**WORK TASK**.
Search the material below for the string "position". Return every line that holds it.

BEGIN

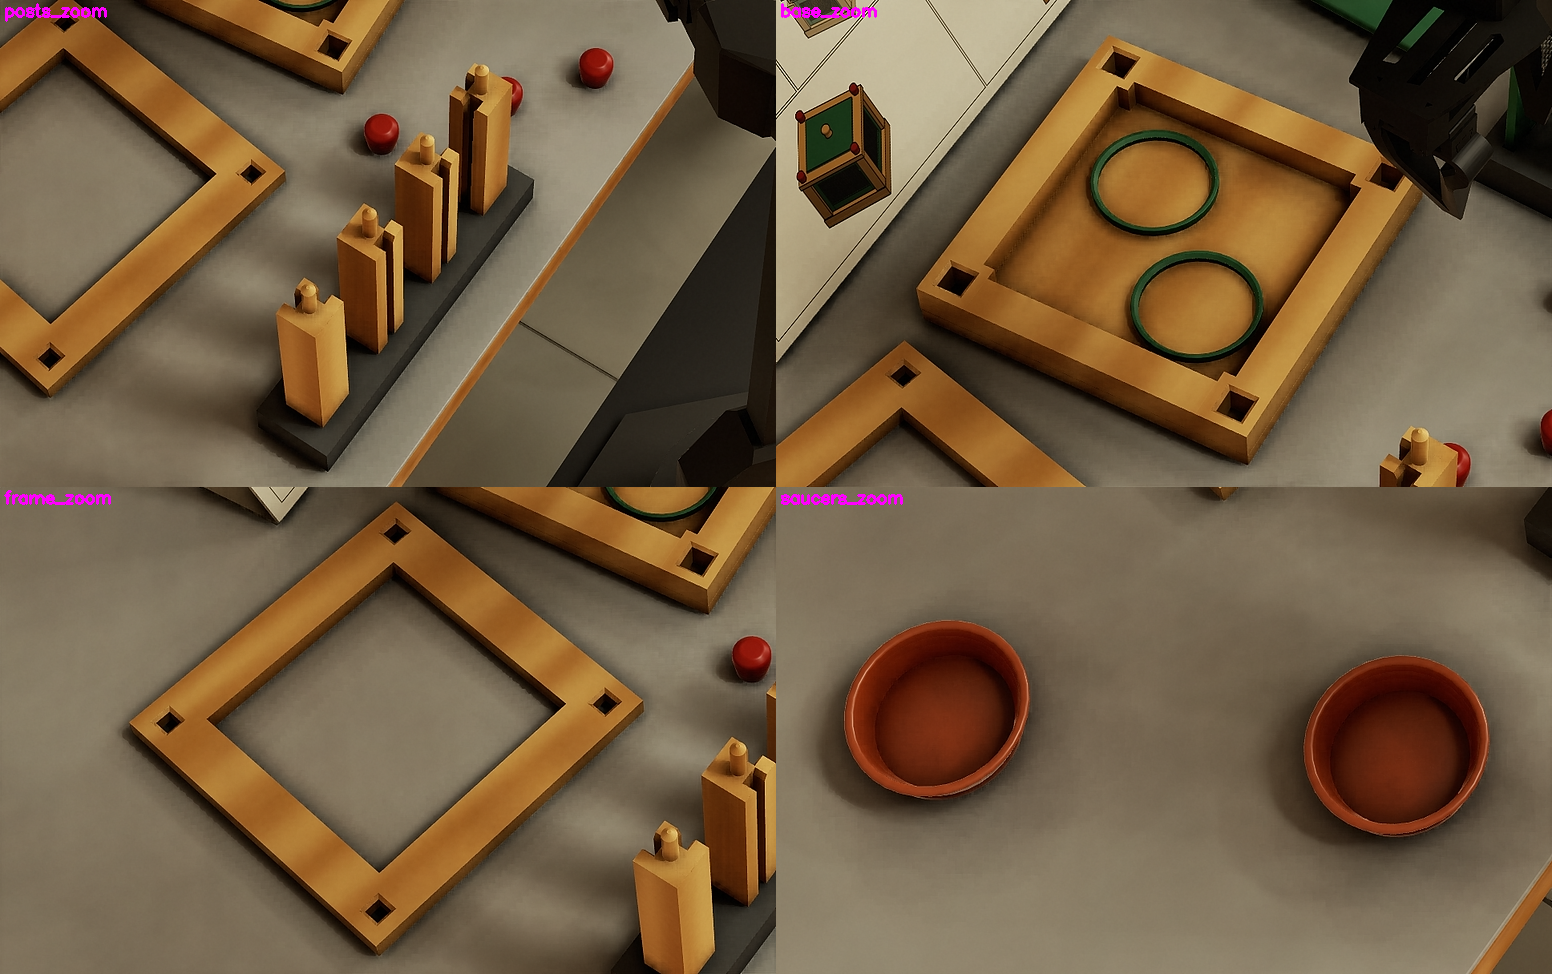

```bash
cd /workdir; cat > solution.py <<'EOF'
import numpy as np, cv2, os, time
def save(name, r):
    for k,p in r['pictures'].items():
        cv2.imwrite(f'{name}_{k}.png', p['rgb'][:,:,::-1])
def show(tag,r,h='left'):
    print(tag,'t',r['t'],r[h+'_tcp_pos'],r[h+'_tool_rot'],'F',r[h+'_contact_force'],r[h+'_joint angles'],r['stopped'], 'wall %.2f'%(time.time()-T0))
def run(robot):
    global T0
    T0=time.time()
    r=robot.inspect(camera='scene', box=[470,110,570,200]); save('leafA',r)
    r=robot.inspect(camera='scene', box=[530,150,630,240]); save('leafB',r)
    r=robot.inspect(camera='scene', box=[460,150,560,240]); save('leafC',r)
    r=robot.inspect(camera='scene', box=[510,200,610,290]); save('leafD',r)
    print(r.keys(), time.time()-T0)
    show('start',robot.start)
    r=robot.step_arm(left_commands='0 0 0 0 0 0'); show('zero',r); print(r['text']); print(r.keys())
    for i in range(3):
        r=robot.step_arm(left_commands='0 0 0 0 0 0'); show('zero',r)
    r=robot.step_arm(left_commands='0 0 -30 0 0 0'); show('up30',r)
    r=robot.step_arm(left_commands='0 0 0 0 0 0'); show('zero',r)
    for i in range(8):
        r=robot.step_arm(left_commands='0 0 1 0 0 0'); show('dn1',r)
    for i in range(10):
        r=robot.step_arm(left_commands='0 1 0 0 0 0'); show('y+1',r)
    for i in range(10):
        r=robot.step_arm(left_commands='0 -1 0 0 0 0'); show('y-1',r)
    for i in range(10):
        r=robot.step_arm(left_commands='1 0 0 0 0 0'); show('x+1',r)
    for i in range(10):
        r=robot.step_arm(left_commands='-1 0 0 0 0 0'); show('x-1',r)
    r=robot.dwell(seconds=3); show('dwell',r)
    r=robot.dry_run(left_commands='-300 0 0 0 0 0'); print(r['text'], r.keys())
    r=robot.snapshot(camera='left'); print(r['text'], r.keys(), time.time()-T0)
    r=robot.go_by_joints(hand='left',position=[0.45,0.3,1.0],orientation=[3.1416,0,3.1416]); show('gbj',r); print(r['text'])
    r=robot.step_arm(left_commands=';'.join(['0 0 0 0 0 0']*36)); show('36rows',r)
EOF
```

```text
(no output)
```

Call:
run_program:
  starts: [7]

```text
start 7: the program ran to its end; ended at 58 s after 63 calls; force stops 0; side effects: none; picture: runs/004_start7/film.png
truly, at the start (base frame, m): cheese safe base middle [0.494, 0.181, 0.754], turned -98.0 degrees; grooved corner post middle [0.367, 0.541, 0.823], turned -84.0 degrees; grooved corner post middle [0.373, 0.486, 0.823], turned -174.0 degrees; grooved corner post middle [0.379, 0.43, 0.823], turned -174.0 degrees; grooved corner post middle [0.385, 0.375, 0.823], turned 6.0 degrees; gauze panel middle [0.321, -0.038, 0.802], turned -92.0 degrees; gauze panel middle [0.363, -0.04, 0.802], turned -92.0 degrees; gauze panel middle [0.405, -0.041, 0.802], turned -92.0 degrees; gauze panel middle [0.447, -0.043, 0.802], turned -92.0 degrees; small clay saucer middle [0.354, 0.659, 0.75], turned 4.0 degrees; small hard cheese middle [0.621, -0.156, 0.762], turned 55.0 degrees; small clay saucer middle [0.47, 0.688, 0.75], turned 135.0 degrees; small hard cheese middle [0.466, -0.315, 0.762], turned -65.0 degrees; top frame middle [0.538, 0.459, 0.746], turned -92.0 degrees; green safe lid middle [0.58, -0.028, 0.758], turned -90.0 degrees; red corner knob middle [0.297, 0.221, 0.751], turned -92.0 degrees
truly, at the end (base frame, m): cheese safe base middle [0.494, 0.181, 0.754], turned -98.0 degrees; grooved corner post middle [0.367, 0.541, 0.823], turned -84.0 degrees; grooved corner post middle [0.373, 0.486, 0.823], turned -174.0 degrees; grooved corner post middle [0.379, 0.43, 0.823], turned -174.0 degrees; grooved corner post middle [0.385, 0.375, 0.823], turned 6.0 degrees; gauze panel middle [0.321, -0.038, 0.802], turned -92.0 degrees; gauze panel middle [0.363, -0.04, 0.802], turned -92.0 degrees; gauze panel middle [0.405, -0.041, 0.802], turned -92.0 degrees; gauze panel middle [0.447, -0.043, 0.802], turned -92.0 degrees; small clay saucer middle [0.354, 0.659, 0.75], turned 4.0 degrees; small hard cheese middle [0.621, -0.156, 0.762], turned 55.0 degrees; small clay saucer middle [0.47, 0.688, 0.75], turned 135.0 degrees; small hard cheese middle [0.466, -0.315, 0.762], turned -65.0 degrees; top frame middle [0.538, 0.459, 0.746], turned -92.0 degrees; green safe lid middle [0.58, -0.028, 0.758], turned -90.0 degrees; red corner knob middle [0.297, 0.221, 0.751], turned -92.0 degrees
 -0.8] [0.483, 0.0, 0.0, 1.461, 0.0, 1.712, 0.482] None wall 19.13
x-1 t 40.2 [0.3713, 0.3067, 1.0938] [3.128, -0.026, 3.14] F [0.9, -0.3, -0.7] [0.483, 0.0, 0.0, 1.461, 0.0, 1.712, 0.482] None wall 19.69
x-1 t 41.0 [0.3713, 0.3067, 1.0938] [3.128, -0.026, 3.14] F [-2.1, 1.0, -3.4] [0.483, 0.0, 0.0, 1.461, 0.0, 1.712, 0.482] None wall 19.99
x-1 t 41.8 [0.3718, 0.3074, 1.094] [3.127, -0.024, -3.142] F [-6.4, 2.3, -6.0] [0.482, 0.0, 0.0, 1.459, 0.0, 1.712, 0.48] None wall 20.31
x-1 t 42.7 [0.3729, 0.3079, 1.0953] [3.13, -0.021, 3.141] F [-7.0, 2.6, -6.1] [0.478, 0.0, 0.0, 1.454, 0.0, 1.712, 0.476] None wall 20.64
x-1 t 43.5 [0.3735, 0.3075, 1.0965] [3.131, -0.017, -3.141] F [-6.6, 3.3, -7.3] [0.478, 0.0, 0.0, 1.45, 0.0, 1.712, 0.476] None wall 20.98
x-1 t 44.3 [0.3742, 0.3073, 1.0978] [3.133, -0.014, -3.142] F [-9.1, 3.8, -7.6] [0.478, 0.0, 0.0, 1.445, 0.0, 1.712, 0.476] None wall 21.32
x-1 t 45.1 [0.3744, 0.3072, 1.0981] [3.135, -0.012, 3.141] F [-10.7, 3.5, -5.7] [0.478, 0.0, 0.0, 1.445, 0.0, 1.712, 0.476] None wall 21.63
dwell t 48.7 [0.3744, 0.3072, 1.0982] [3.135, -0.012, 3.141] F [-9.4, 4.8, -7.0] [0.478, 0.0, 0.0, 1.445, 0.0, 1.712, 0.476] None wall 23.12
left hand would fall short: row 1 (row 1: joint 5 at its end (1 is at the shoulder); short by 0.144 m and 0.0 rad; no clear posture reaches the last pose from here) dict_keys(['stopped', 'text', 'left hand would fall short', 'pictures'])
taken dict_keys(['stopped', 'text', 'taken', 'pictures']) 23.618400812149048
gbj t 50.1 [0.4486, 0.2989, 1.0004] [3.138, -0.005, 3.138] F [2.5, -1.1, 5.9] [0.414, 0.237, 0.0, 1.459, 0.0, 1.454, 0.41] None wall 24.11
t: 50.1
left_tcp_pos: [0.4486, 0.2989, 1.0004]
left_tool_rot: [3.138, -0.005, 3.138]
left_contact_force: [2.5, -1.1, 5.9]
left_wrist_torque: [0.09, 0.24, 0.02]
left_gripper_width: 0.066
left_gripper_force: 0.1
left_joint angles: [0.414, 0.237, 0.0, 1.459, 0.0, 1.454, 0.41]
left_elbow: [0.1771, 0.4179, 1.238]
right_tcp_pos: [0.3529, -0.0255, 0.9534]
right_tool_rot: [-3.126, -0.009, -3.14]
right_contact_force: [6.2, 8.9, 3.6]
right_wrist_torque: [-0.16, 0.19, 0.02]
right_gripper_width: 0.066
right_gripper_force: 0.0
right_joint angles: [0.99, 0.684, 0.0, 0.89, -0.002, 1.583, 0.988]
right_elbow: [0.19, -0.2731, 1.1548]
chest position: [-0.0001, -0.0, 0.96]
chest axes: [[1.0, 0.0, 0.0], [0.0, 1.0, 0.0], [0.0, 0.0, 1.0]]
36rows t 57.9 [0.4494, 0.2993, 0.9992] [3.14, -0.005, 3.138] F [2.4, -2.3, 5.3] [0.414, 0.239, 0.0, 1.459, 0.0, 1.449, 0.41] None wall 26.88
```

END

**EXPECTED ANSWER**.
    r=robot.go_by_joints(hand='left',position=[0.45,0.3,1.0],orientation=[3.1416,0,3.1416]); show('gbj',r); print(r['text'])
chest position: [-0.0001, -0.0, 0.96]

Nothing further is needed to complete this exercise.